The Tree of Knowledge
And who could forget that humanity gained its knowledge from a tree? The story from Genesis which tells us that we have dominion over the earth; the story where humans gain knowledge from a tree and converse with a snake; the story which places us in the natural world and tries to address a most interesting question: why are we different from all the other animals?
First off, let’s clear up what it means to have dominion over the earth. This is one of those beautiful moments in scripture where something written thousands of years ago has become even more true today than the author could ever have realized. Humans only had minor control over the Earth in the time Genesis was written. Today the fate of the planet rests firmly in our hands. For better or for worse, we have dominion over the earth. Perhaps it’s time we started taking that seriously and following in Jesus’s example. The king who chose to be a servant has a great deal to teach us about how to rule over all creation.
The main point the story of Eden teaches us is not the depravity of humanity because of the disobedience of Adam and Eve. What it is really trying to say to us is that humans have a unique place amongst God’s creation. We are almost like gods on the earth because of our knowledge. Knowledge we gained from a tree. In fact, both knowledge and life itself are embodied by trees long before humans.
I find it interesting how Jesus relates to trees and plants. He encourages us to live like the lilies of the field, who trust in God and do not worry about the future. He teaches us that we are like seeds who must break open and die before we can be truly born. He clearly believes that we should learn from the world of plants, for they have spiritual wisdom humanity lacks – and this wisdom is the same he came to teach. Jesus teaches the ways of Eden which we left behind but which they still have.

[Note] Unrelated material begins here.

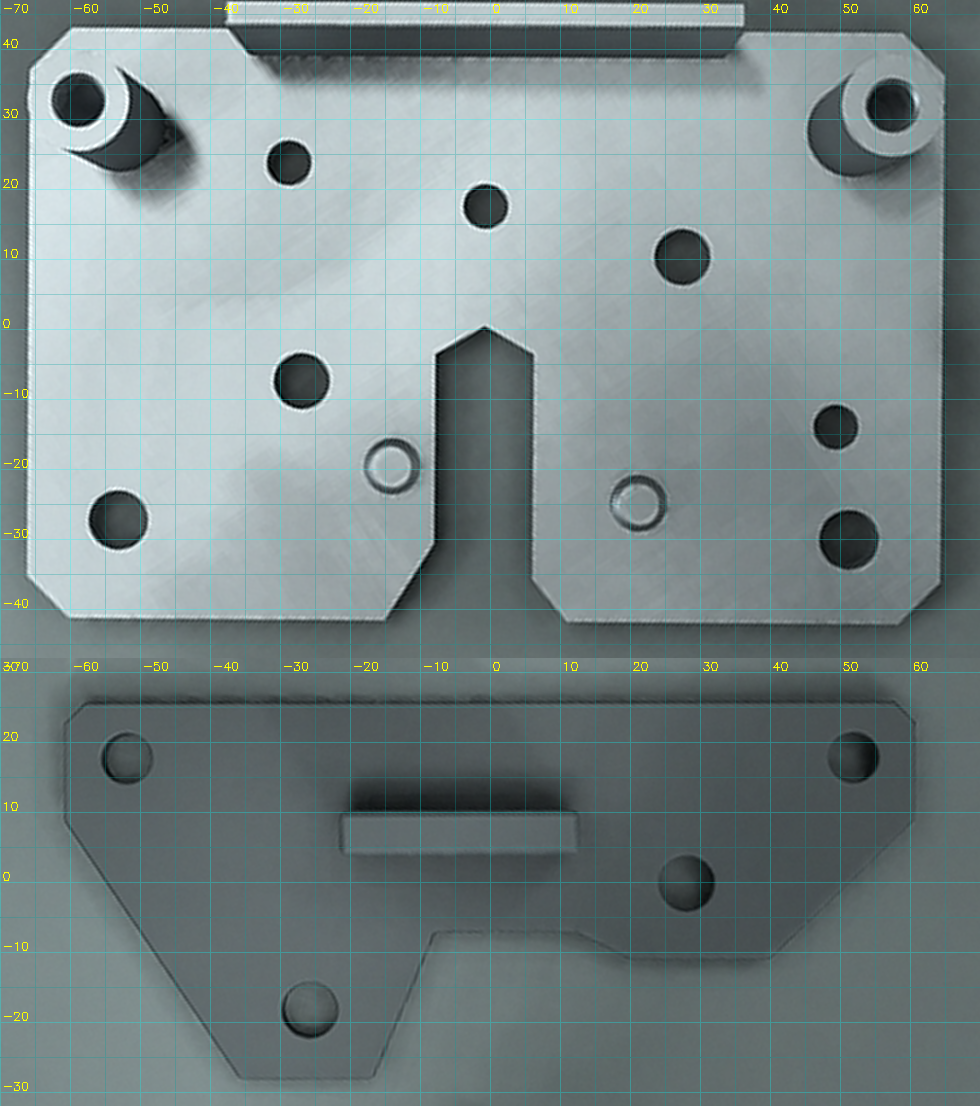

He even has a conversation with a fig tree, which was so strange and unlikely that the gospel writer made a point of saying that this was witnessed by his disciples in case anyone couldn’t believe that Jesus would talk to tree. He judged the tree, just as God judges all of creation. Jesus goes on after the tree is withered and dead from his judgement, to tell his disciples that they will one day judge both trees and mountains and will command them much in the same way God does in Job. And, of course, he tells them to forgive those who they are meant to judge.
We are meant to tend the garden of Eden not to exploit it. We are meant to care for the other creatures of the earth, not to treat them as raw materials for our industrial dreams. We are meant to hear the words of the sun and the stars, the trees and the flowers, the stones and the waves, and we are meant to join them in praise of the great mystery which has created us all and given life to this one unique rock orbiting a small star in the corner of a galaxy somewhere.
The Bible teaches us that the law of God is spoken without words to all the earth by the movements of the sun. It teaches us that animals have wisdom and trees give knowledge. It teaches us that the stones of the earth and the waves of the sea praise God. And it teaches us that our special place in creation is to tend this garden and rule over it. So, dear sisters and brothers, what will you do with that knowledge?